In case of member receiving email.
(emphasis is mine)
	42.4.  Quite clearly, what was portrayed to one and all, in particular, the members of SVG was that, they could vote on the business to be transacted at the AGM via electronic means.  As it transpired, while the representative of respondent Nos.1 to 6 voted via electronic means, the controlling group cast paper ballots. Accordingly, the Scrutiniser rendered a report, which revealed that the resolutions, concerning reappointment of Ethiraj and Natarajan as Directors of SVG qua which votes had been cast via electronic means had been carried.  However, the report further indicated that the result of the paper balloting was to the contrary, in respect of the resolution concerning reappointment of Natarajan, as the Director. There is no dispute that the contrary result was achieved because the controlling group, had cast their votes against the resolution, concerning the reappointment of Natarajan.  

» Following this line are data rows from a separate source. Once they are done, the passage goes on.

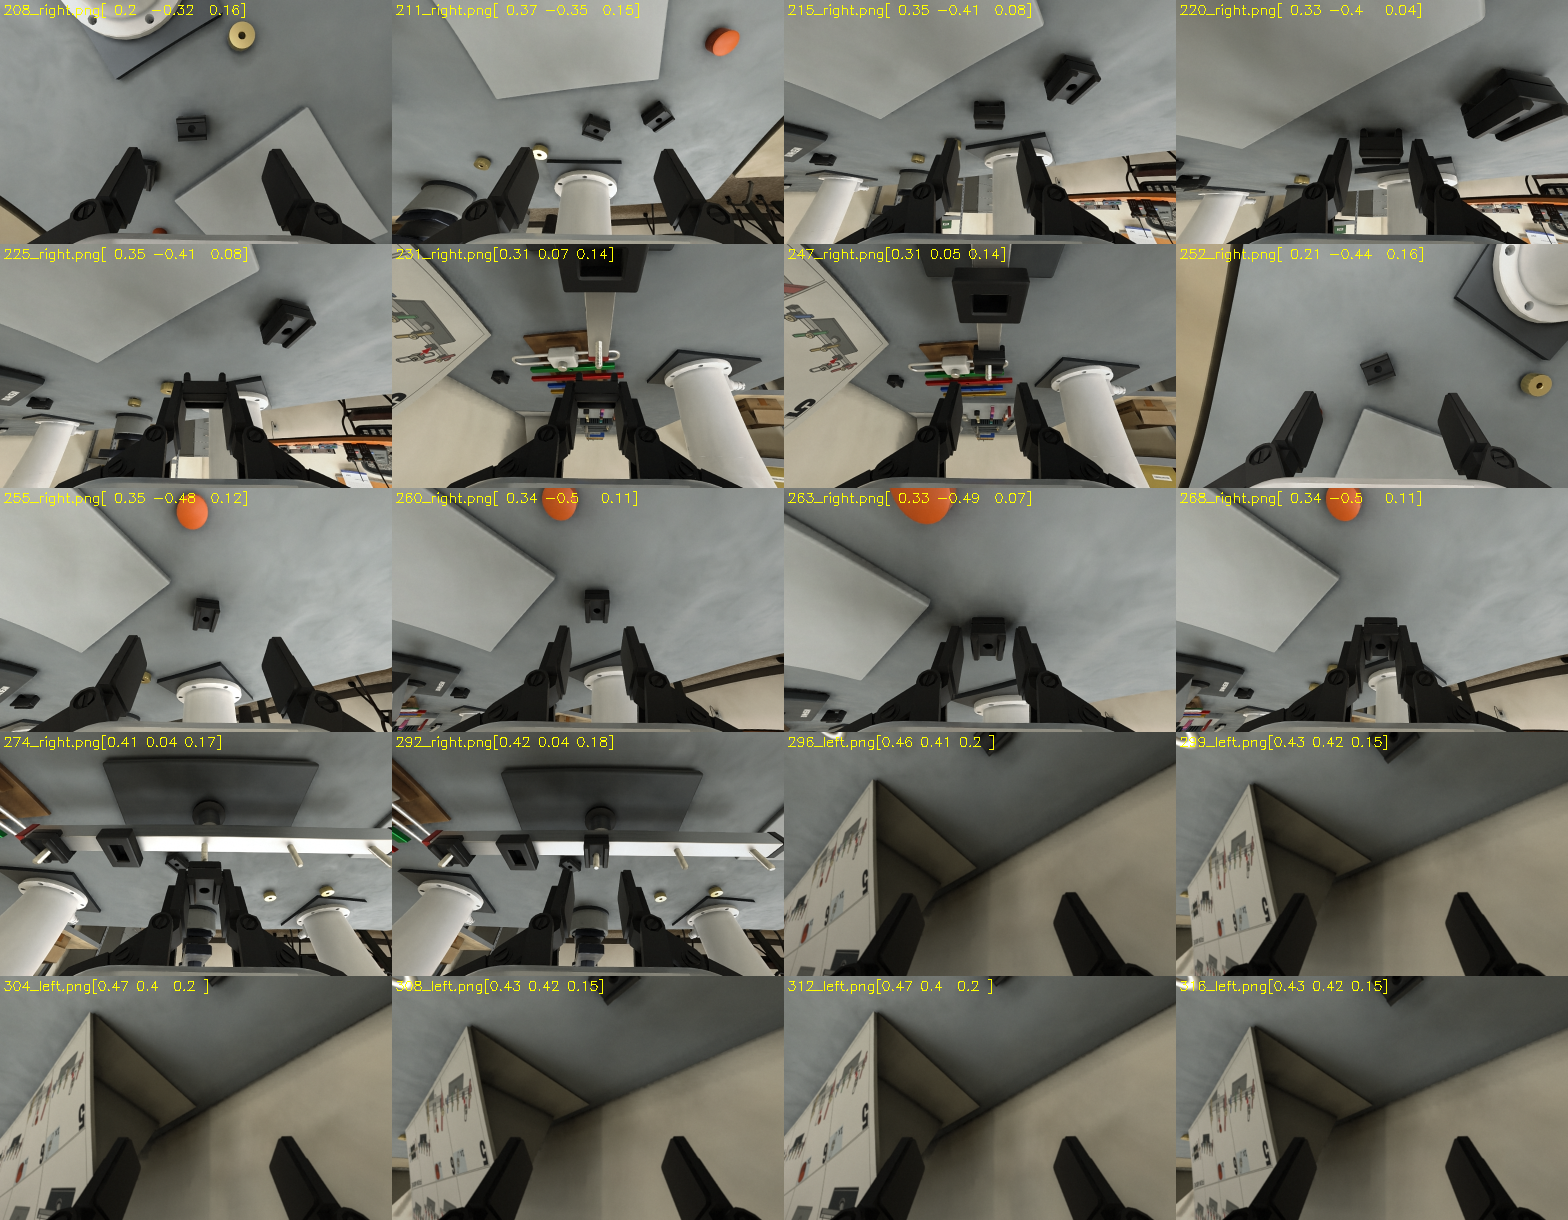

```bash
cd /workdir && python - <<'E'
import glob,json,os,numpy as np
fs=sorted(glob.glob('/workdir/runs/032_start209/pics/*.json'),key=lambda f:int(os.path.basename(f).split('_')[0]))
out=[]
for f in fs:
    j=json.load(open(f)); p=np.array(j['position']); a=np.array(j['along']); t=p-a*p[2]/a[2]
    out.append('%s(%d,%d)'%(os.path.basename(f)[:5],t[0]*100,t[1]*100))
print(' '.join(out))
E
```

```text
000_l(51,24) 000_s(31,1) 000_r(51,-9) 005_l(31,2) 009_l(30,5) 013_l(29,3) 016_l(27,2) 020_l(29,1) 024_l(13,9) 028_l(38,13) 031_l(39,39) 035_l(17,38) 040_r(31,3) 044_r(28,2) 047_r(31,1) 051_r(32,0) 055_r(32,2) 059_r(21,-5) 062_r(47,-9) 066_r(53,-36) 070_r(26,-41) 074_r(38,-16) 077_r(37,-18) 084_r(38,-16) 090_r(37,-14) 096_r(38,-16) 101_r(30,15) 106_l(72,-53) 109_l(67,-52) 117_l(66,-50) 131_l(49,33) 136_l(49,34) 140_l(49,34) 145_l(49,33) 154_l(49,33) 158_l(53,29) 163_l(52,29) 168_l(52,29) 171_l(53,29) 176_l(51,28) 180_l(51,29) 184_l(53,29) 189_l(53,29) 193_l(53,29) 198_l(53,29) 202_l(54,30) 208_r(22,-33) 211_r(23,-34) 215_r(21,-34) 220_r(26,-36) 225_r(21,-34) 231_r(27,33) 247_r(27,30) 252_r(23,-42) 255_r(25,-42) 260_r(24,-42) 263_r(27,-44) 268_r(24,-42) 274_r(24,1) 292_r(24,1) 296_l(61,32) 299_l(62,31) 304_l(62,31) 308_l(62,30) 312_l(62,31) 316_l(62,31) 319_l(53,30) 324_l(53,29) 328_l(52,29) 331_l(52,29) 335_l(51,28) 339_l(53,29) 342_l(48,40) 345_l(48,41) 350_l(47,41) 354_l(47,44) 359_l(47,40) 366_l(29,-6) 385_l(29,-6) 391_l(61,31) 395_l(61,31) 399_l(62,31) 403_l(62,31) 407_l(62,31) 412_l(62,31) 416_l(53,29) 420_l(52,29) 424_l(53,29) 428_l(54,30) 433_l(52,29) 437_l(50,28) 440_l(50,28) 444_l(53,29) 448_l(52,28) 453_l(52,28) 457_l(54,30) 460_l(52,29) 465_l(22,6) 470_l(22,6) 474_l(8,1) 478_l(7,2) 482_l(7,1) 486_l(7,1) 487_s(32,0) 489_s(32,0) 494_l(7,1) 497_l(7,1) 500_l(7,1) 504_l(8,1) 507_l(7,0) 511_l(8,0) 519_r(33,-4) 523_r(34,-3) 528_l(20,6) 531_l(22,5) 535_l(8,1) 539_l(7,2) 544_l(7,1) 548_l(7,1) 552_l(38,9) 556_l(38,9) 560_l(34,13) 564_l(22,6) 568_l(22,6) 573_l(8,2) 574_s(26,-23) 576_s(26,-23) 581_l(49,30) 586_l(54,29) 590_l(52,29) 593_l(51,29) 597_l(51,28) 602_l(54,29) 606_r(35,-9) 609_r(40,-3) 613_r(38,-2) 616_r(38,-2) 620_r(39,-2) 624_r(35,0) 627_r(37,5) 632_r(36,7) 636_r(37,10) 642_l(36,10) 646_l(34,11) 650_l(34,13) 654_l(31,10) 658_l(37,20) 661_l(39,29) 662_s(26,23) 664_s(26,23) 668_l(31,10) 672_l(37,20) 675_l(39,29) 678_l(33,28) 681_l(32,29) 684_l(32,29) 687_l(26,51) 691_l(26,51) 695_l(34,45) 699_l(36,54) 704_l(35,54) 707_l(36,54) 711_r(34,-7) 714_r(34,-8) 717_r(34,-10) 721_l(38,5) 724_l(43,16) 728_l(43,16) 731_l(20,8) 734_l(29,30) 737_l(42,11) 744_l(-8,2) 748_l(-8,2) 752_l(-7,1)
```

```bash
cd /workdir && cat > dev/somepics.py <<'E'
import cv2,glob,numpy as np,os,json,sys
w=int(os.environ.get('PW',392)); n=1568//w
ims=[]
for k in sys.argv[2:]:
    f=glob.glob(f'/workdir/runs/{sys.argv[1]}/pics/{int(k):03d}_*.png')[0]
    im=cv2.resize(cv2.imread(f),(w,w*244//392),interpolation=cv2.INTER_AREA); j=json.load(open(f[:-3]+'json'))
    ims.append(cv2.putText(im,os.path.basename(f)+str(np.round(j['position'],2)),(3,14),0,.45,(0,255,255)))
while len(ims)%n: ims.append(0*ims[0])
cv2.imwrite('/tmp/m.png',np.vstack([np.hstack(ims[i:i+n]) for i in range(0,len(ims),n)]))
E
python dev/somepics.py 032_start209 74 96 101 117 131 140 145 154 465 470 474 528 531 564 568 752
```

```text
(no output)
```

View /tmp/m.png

	42.5. The appellants, on their part, have raised several submissions, which would, ultimately, boil down to two (2) broad aspects: First, that while voting by electronic means was made available by SVG, it did not preclude members, who had not cast their vote by electronic means, to cast paper ballots.  Second, the extant provisions of law could not be read in a manner, which would result in taking away, what is termed as an inalienable right of the member/shareholder to cast his or her vote at the General Meeting.
	43. I may only indicate that CLB has not categorically ruled on the issue.  Therefore, it may be important to note, in this connection, certain provisions of law.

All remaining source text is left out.